We need to take hold of our young people give them an infrastructure that keeps them working within our culture for our own advancement. Many of our young people are leaving college and university with degrees to either work for companies that neither advance our culture or just use them as ‘diversity window dressing’. At same time many of our young people leave higher education disillusioned because they end up having to work in retail or work for a supermarket chain just to make ends meet and to start paying off student loans. The NSOCA recognises that this needs to stop and we must have an infrastructure that provides opportunities for our young people to be properly professionally trained and developed for the advancement of people of Caribbean culture not only in the UK but across the world. The NSOCA has plans in the pipeline that will enable our young people to travel to places across the Caribbean, North America and Africa to be involved in research on behalf of the organisation as way of gaining not only experience in their particular field of discipline but will also to serve as a means of our culture having a more secure footing in these regions.

However, the NSOCA’s plans for our people can only be realised when people of culture in the UK wake up and realise that we are in a crisis situation. If we continue to think that everything will work itself out without us pro-actively doing something about it then we will only be preparing for one thing and that is our self-destruction. The NSOCA needs the unified support of people of Caribbean culture not only economically but especially in terms of active volunteering in your local community to secure members and to carry out the work of the NSOCA. The NSOCA needs you to help us build for today and future generations.

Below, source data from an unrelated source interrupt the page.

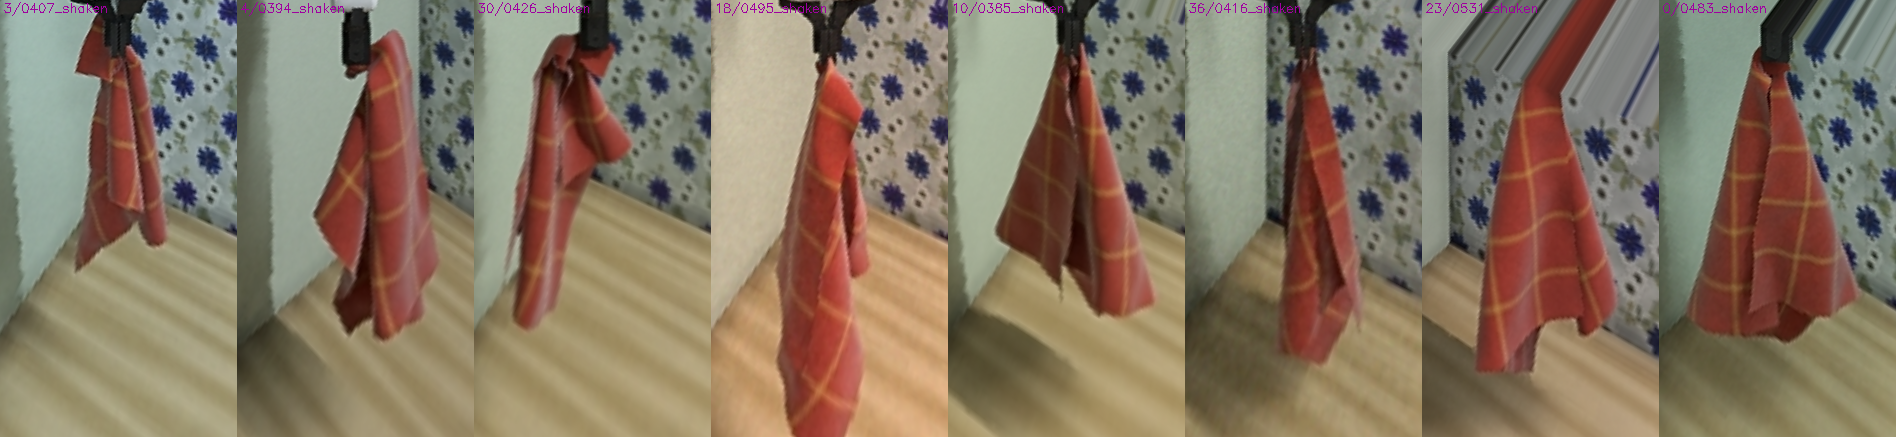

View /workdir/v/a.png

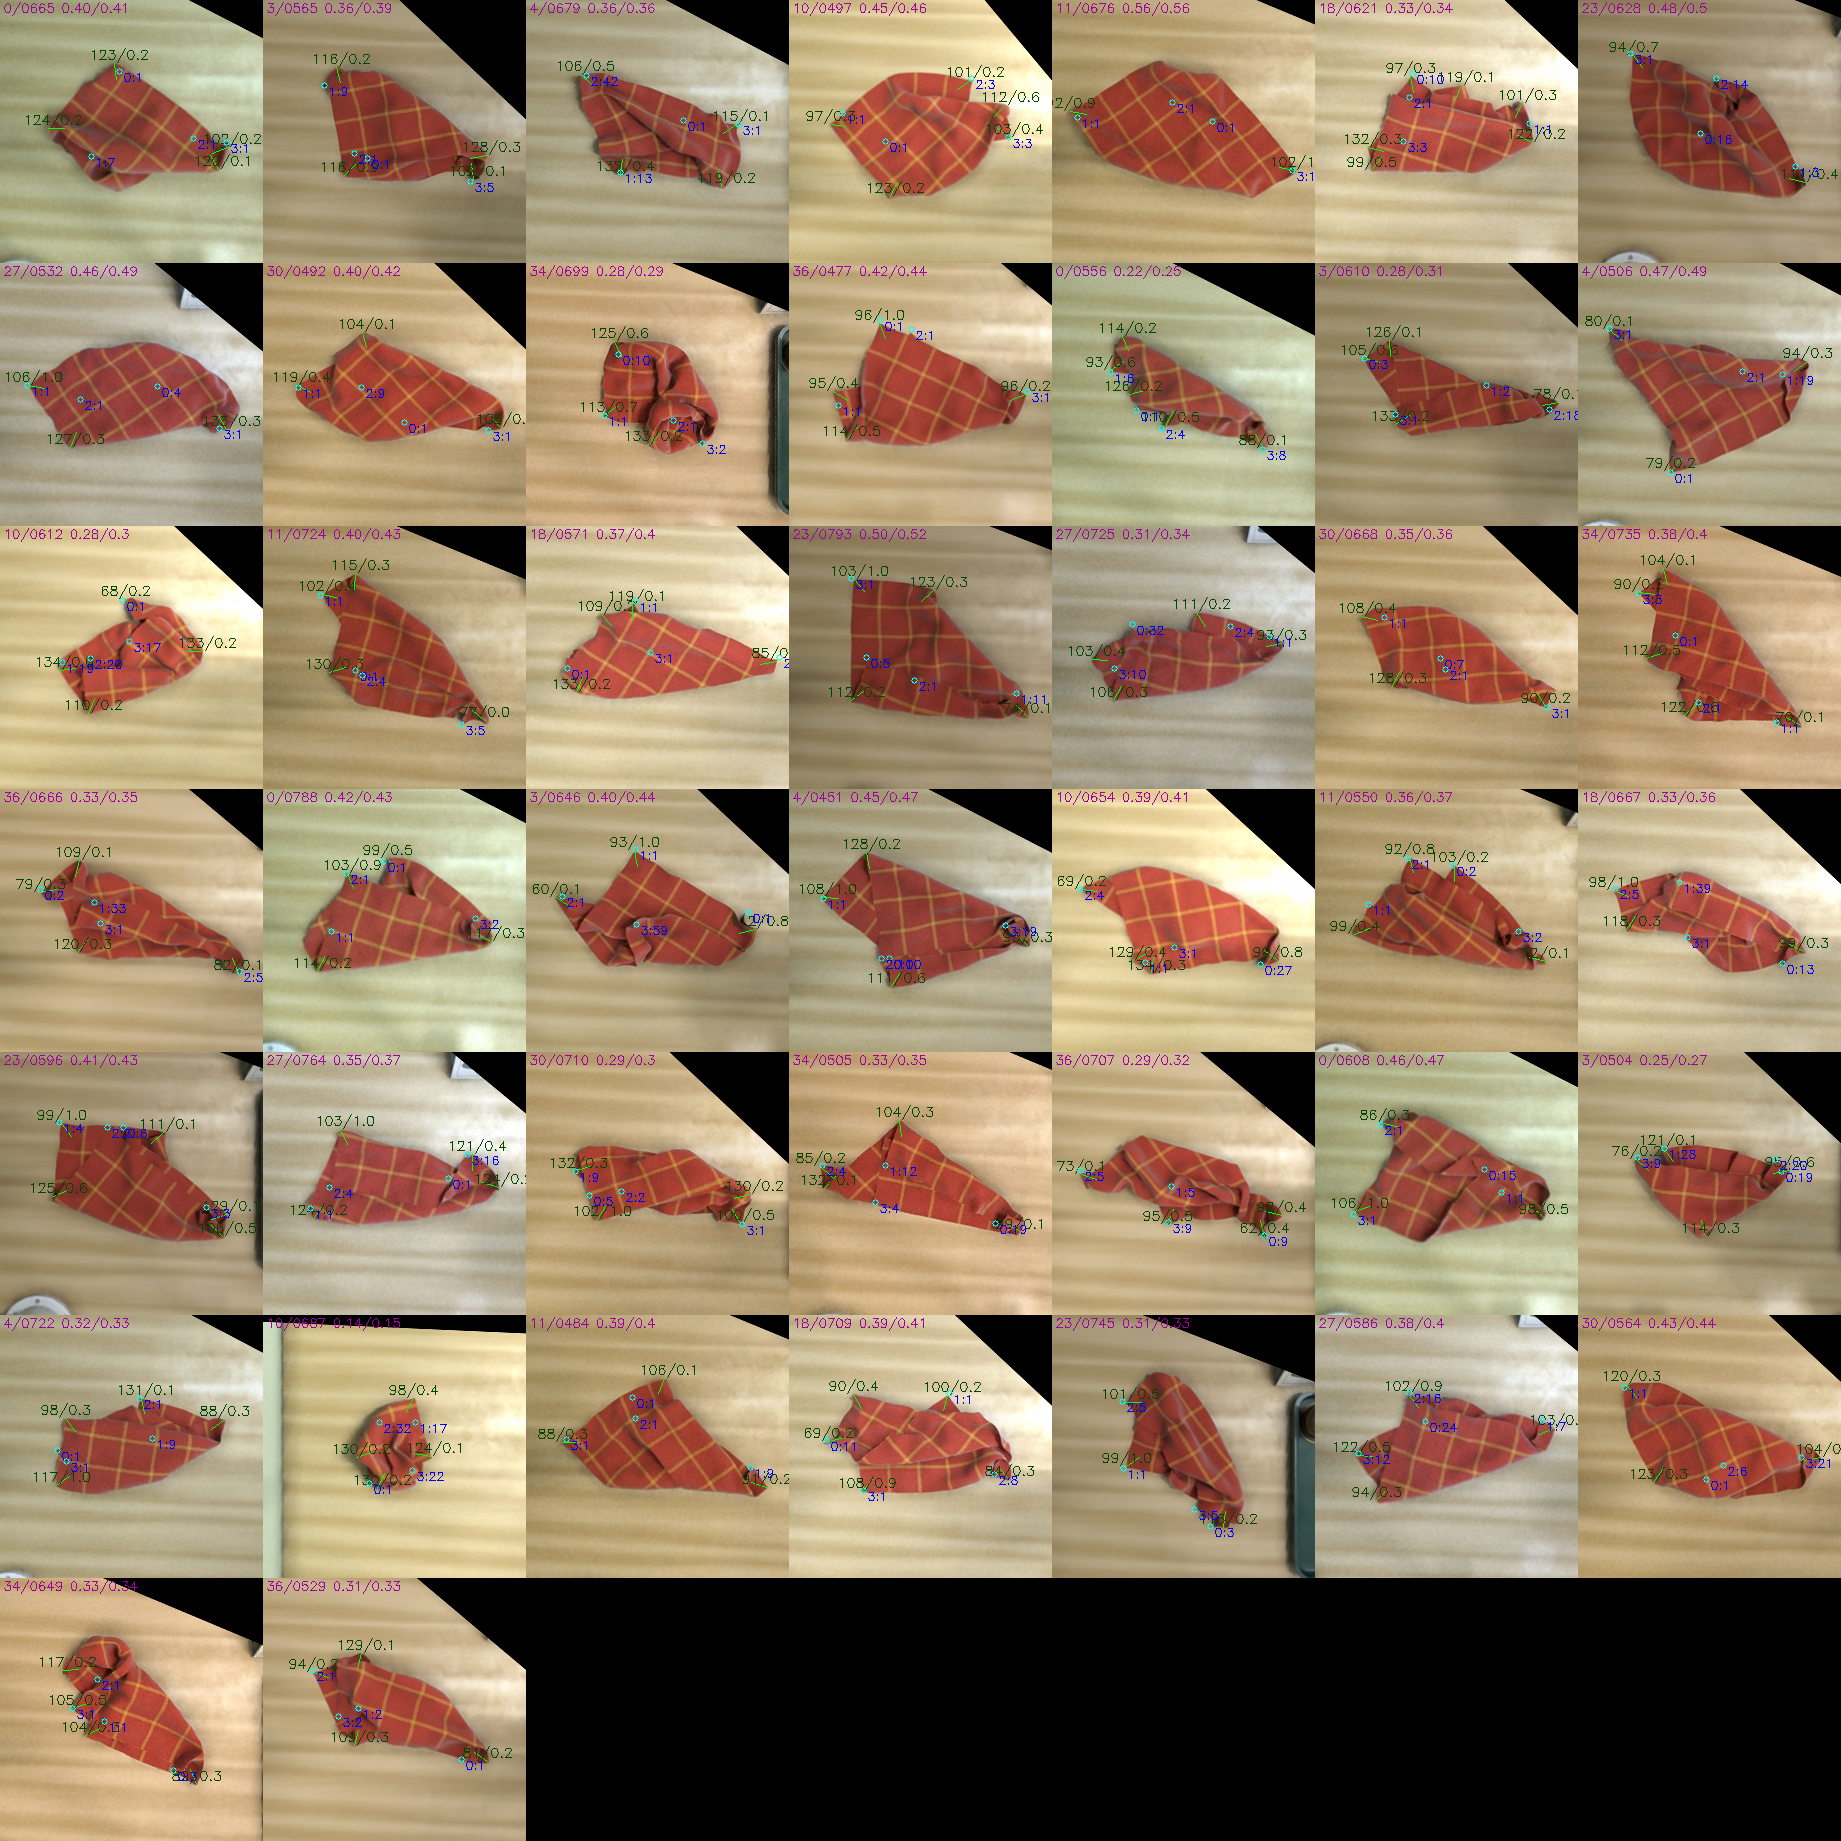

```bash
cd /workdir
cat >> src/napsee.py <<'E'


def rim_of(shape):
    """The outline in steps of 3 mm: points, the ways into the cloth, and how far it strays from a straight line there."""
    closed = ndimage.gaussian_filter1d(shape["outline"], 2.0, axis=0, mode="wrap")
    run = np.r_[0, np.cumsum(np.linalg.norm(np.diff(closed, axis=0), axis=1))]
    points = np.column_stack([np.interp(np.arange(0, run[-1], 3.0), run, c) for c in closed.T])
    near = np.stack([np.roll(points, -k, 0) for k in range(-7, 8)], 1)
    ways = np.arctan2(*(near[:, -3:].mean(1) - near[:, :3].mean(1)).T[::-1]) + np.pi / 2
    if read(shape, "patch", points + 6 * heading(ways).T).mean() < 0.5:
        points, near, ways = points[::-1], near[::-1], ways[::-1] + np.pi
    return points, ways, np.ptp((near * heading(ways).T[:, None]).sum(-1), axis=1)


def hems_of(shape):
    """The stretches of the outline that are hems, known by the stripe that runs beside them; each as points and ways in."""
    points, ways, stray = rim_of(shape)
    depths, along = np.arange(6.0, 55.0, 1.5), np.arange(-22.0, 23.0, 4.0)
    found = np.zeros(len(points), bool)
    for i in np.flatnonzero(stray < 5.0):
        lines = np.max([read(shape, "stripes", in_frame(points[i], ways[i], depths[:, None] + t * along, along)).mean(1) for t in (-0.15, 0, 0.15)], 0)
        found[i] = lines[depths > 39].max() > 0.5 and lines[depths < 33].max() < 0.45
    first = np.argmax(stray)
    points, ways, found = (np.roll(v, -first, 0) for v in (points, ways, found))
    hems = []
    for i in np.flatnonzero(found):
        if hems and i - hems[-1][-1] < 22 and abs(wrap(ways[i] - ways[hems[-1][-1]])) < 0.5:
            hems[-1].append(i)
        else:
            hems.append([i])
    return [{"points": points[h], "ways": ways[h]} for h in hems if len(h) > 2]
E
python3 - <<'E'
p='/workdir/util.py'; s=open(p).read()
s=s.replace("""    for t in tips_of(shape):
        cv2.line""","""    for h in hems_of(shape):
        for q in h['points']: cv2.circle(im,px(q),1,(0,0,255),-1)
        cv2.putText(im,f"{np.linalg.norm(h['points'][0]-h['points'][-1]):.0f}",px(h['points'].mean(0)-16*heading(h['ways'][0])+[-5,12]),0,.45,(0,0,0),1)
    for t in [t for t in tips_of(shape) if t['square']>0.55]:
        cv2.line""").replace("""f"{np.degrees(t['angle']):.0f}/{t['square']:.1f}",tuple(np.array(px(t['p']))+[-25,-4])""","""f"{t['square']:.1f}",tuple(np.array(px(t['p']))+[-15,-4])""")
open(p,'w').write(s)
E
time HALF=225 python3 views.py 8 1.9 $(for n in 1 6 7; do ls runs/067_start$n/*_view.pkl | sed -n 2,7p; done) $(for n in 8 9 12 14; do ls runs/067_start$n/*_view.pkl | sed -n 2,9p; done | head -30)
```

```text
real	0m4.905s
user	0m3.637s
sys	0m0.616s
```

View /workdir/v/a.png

If we do not plan, build and support each other then we will continue the cycle of failing future generations. It was African American historian Chancellor Williams who once said in his masterpiece ‘The destruction of black civilization’ that people of African descent ‘have been so split up and preoccupied with current problems that they seem to have lost this deep concern about the future of their descendants’. As a man who is favourable to reading scriptures every now and again, Proverbs 29:18 comes to mind ‘where there is no vision the people perish’.

The NSOCA today calls upon people of culture to take up the challenge and build with us. If we as a people ignore this challenge then I have no doubt that Mr Garvey’s prophetic words will certainly come to pass but this time the epitaph will read ‘600,0000 died in the UK from self-destruction’.